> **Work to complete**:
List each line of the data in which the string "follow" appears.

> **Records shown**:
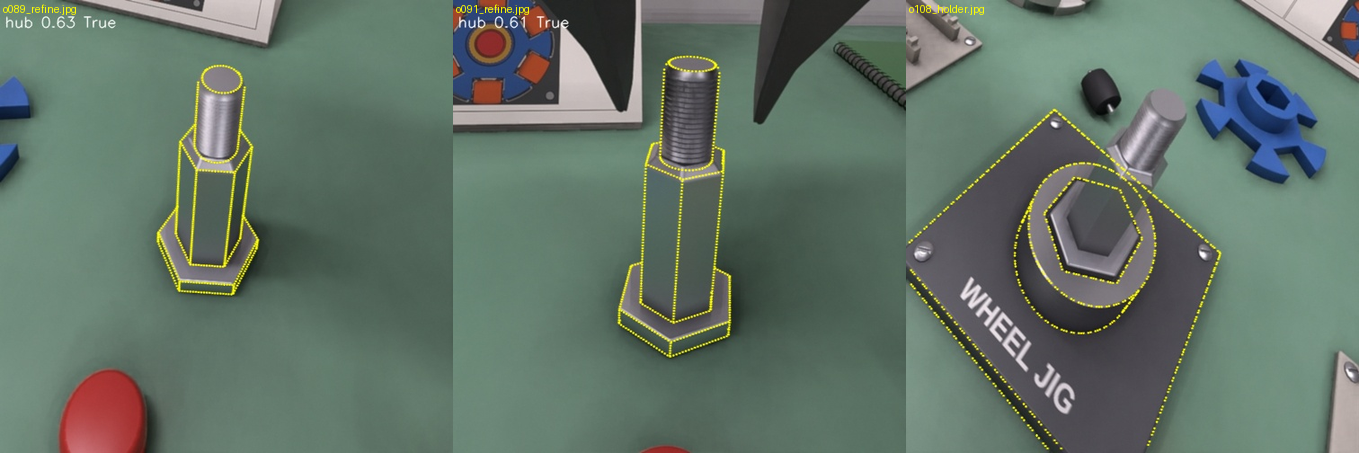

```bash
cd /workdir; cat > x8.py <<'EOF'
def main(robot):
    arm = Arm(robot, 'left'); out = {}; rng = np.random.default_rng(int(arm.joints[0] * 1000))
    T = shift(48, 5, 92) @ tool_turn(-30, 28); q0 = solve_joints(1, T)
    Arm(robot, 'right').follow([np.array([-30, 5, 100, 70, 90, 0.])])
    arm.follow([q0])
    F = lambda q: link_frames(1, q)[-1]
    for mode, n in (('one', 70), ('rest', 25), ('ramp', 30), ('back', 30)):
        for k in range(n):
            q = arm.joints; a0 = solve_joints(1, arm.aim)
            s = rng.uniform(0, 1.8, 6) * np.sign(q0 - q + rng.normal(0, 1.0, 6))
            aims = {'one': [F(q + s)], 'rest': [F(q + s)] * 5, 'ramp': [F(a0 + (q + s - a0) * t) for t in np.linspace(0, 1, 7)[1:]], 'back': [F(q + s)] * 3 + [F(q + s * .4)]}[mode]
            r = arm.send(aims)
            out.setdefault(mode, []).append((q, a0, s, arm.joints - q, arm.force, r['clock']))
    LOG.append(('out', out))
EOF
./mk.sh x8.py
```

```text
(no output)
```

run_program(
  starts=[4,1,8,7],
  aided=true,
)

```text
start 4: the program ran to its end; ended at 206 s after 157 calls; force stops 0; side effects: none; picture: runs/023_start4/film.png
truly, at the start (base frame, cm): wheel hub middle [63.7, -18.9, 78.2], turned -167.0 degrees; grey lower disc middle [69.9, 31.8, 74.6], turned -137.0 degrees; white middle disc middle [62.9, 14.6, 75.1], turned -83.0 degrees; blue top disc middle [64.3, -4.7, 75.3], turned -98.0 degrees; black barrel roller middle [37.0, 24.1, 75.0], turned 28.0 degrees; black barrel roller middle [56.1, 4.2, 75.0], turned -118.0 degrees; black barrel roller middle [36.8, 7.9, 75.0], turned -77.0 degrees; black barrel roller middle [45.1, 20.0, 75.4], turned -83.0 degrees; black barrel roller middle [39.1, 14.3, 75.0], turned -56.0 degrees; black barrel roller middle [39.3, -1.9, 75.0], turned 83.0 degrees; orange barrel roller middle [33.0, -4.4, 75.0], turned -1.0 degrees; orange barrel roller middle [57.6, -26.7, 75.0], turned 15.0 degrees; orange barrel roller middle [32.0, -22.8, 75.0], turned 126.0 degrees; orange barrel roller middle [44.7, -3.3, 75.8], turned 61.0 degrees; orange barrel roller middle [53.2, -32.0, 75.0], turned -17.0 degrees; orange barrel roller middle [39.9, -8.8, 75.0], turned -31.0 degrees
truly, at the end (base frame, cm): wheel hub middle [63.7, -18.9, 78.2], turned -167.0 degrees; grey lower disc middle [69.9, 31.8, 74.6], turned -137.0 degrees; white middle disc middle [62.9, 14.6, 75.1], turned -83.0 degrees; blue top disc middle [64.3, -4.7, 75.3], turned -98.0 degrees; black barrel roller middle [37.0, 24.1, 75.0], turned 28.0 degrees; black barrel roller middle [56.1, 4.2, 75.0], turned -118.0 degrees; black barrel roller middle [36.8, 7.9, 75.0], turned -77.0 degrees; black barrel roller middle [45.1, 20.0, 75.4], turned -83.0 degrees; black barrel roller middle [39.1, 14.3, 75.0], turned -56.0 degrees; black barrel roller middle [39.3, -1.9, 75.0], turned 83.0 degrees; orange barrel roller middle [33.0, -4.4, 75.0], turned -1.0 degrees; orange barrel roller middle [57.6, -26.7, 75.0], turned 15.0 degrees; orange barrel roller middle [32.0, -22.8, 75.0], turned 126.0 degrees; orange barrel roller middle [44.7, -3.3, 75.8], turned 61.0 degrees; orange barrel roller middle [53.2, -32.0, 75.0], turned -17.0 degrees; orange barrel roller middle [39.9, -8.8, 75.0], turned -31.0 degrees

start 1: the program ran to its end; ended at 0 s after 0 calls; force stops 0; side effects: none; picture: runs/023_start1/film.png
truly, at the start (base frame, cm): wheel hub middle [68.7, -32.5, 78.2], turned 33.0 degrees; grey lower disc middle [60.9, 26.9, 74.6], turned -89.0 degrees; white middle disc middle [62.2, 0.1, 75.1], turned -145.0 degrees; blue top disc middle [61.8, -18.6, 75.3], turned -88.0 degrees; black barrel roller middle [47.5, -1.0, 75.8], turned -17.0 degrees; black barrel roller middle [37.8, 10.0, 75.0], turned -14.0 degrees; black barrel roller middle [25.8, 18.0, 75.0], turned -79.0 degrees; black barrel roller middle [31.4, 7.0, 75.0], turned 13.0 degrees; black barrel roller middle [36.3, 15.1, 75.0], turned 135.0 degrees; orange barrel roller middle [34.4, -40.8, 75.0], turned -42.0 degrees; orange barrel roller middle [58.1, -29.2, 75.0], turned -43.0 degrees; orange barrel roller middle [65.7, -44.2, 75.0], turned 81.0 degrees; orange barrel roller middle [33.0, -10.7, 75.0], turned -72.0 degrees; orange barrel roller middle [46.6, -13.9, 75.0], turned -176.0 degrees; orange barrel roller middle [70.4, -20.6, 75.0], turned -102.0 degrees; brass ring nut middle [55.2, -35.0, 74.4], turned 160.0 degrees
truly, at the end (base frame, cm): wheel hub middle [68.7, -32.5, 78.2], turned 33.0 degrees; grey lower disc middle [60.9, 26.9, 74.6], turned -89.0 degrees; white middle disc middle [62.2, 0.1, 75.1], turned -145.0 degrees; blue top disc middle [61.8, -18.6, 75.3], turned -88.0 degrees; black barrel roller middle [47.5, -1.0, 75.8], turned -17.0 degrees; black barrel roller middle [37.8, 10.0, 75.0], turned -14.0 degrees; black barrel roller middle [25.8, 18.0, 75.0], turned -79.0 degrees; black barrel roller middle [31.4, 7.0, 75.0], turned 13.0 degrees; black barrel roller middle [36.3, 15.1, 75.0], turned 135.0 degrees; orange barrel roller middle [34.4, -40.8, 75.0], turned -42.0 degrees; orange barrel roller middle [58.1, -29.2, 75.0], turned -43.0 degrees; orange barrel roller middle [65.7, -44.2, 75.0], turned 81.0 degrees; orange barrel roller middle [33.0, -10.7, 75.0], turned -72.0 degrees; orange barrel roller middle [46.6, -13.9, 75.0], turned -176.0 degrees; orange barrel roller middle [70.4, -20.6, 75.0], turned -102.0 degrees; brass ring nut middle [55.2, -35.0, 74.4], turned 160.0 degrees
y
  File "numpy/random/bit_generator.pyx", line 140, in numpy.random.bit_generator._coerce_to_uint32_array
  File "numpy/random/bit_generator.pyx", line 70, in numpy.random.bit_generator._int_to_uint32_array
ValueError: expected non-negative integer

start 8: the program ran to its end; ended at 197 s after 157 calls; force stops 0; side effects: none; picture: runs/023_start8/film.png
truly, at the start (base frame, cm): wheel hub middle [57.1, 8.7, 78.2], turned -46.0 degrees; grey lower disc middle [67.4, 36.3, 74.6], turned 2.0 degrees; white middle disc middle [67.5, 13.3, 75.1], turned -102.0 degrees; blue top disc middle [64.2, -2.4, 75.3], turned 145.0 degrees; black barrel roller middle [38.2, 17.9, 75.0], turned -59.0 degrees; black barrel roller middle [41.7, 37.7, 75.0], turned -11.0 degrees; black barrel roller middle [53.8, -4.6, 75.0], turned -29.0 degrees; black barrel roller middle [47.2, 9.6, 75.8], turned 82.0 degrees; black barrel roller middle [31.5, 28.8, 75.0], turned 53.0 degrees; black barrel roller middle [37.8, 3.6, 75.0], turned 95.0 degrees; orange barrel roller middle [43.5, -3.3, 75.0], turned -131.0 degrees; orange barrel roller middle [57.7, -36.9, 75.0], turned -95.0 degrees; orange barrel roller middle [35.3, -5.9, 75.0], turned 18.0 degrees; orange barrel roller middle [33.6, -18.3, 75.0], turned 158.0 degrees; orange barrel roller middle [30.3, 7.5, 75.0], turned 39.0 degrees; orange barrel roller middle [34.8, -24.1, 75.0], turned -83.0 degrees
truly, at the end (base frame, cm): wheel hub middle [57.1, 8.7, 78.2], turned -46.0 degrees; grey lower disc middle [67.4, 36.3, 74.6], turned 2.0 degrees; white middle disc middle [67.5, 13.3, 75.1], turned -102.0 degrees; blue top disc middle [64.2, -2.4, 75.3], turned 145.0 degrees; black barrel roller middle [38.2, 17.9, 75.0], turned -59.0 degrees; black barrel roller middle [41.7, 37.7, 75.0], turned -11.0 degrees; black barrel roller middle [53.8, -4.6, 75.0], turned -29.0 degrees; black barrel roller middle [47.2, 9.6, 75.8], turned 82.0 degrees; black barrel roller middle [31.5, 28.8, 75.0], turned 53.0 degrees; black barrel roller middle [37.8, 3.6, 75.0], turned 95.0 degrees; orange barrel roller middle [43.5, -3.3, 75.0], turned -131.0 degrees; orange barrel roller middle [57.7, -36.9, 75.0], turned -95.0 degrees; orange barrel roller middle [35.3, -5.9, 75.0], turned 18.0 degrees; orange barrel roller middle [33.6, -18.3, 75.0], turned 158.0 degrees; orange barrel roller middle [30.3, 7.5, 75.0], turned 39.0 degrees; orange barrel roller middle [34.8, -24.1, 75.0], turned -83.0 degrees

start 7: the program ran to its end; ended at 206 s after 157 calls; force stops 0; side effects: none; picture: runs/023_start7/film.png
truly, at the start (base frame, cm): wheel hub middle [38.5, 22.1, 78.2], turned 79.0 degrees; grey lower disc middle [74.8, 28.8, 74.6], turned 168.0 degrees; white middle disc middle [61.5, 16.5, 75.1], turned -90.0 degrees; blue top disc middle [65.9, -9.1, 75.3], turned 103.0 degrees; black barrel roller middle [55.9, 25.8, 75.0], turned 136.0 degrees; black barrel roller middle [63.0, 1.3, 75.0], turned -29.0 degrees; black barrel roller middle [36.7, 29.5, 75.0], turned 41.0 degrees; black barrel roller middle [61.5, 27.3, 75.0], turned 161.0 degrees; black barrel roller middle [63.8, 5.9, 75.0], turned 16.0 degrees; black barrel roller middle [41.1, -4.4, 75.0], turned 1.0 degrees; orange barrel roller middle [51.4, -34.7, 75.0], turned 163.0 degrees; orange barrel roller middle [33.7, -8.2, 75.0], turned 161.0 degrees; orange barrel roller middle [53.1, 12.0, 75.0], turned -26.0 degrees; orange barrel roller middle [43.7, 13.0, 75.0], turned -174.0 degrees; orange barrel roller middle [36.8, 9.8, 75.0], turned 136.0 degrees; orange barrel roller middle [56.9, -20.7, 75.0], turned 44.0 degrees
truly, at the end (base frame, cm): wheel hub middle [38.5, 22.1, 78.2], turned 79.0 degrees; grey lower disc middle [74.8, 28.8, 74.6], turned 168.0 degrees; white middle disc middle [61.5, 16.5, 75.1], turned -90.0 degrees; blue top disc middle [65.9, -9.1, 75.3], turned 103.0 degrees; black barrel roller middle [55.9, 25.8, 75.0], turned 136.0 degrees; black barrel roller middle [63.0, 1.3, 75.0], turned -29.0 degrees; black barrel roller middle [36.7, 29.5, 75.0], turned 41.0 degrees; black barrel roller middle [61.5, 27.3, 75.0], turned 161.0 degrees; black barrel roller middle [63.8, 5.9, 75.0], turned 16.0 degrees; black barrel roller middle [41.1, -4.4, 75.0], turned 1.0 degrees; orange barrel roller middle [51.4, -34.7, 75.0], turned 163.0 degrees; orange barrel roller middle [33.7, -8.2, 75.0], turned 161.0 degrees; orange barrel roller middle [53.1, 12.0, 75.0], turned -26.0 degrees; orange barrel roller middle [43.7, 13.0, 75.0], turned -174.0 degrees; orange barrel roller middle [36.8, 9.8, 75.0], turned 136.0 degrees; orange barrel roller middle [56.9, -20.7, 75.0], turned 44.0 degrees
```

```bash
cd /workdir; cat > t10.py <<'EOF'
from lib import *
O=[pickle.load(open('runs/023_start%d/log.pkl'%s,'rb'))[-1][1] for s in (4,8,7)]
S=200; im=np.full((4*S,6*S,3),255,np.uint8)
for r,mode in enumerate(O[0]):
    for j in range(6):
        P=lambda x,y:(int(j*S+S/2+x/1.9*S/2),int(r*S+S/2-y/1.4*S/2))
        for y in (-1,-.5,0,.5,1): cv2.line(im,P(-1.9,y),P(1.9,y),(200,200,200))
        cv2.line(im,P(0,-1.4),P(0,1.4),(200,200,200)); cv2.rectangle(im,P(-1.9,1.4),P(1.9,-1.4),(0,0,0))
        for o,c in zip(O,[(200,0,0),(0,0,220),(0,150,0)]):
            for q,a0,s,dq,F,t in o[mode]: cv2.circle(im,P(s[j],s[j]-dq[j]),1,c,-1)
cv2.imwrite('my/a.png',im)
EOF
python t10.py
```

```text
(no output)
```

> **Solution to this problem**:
    Arm(robot, 'right').follow([np.array([-30, 5, 100, 70, 90, 0.])])
    arm.follow([q0])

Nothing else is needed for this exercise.